The German parliament's agriculture committee is considering making it an offence not only to hurt an animal but also to force it into unnatural sex. Offenders could face a hefty fine.

A final vote will be held in the Bundestag (lower house) on 14 December.

Germany legalised bestiality (zoophilia) in 1969, except when the animal suffered "significant harm".

But animal rights groups have campaigned for a change in the law and Hans-Michael Goldmann, the head of the parliamentary committee investigating the new amendment, told the Tageszeitung newspaper that the new legislation was intended to clarify the current legal position.

"With this explicit ban, it will be easier to impose penalties and to improve animal protection."

A fine of up to 25,000 euros (£20,000) is proposed if someone forces an animal to commit "actions alien to the species".

Start Quote

We see animals as partners and not as a means of gratification”
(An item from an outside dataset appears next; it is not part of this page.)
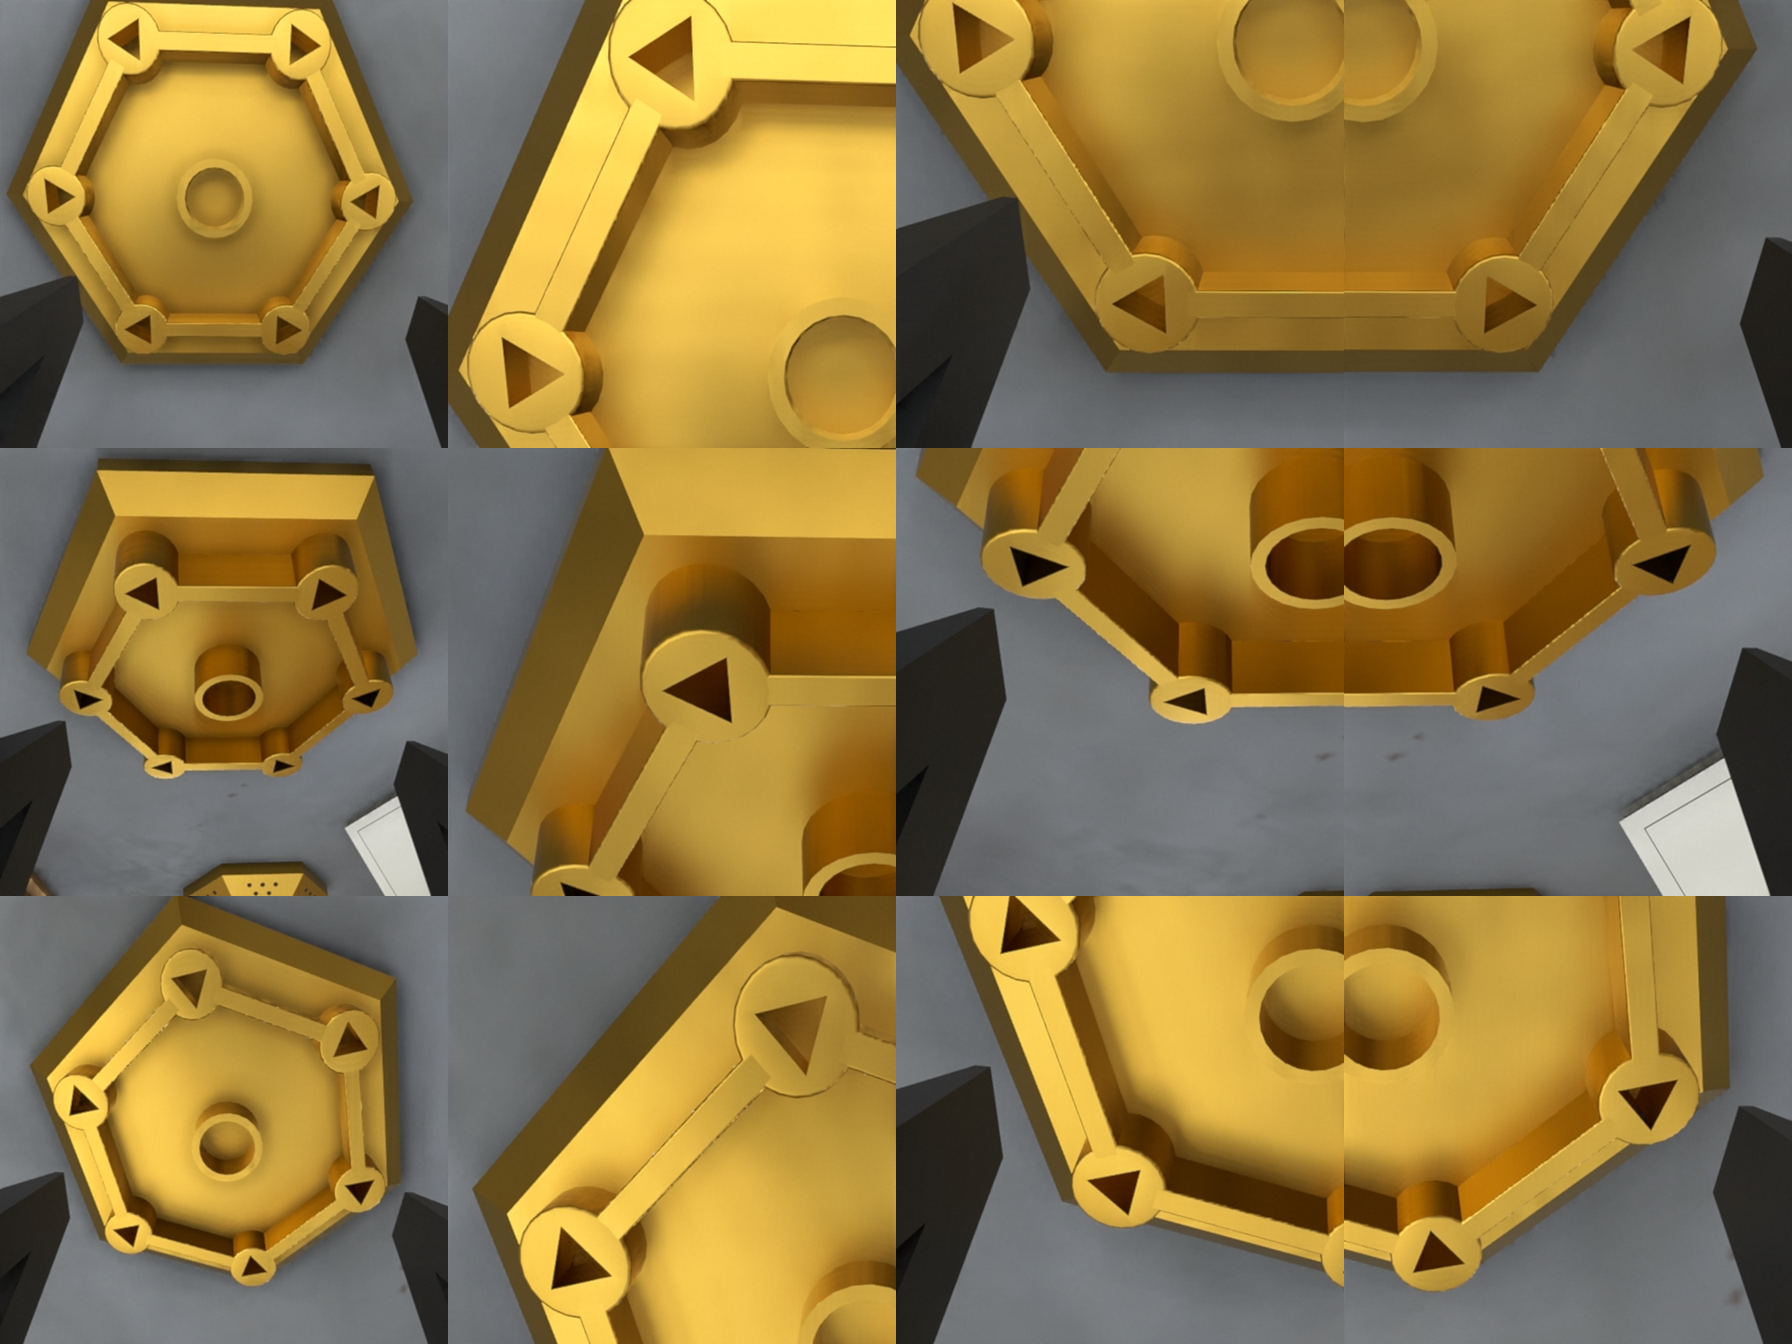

End Quote Michael Kiok Chairman, Zeta

But Michael Kiok, the chairman of the pressure group Zoophile Engagement for Tolerance and Information (Zeta), said he was going to take legal action to fight the proposed changes.

"It is unthinkable that any sexual act with an animal is punished without proof that the animal has come to any harm," he said, adding that animals are capable of showing what they do, or do not, want to do.

"We see animals as partners and not as a means of gratification. We don't force them to do anything. Animals are much easier to understand than women," Mr Kiok claimed.

Bestiality is banned in many European countries, including the Netherlands, France and Switzerland.

The law was changed in the UK in 2003, which reduced the maximum sentence from life imprisonment to two years.

The act however, is permissible in Belgium, Denmark and Sweden, though Stockholm is considering a change in the legislation.